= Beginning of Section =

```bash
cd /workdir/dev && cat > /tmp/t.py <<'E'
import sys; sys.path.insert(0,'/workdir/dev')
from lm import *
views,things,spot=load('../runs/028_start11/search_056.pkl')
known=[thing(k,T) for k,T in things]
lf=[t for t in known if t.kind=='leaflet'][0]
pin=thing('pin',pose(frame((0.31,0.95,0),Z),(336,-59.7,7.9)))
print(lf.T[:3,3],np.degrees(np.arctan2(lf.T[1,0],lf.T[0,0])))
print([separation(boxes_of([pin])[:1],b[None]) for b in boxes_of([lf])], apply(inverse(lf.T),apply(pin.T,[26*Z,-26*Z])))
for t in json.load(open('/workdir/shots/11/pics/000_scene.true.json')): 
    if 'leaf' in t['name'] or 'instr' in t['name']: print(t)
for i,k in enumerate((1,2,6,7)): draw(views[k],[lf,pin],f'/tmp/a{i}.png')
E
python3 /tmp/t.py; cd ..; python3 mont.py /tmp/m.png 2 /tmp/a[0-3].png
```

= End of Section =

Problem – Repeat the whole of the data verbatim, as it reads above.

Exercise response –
```bash
cd /workdir/dev && cat > /tmp/t.py <<'E'
import sys; sys.path.insert(0,'/workdir/dev')
from lm import *
views,things,spot=load('../runs/028_start11/search_056.pkl')
known=[thing(k,T) for k,T in things]
lf=[t for t in known if t.kind=='leaflet'][0]
pin=thing('pin',pose(frame((0.31,0.95,0),Z),(336,-59.7,7.9)))
print(lf.T[:3,3],np.degrees(np.arctan2(lf.T[1,0],lf.T[0,0])))
print([separation(boxes_of([pin])[:1],b[None]) for b in boxes_of([lf])], apply(inverse(lf.T),apply(pin.T,[26*Z,-26*Z])))
for t in json.load(open('/workdir/shots/11/pics/000_scene.true.json')): 
    if 'leaf' in t['name'] or 'instr' in t['name']: print(t)
for i,k in enumerate((1,2,6,7)): draw(views[k],[lf,pin],f'/tmp/a{i}.png')
E
python3 /tmp/t.py; cd ..; python3 mont.py /tmp/m.png 2 /tmp/a[0-3].png
```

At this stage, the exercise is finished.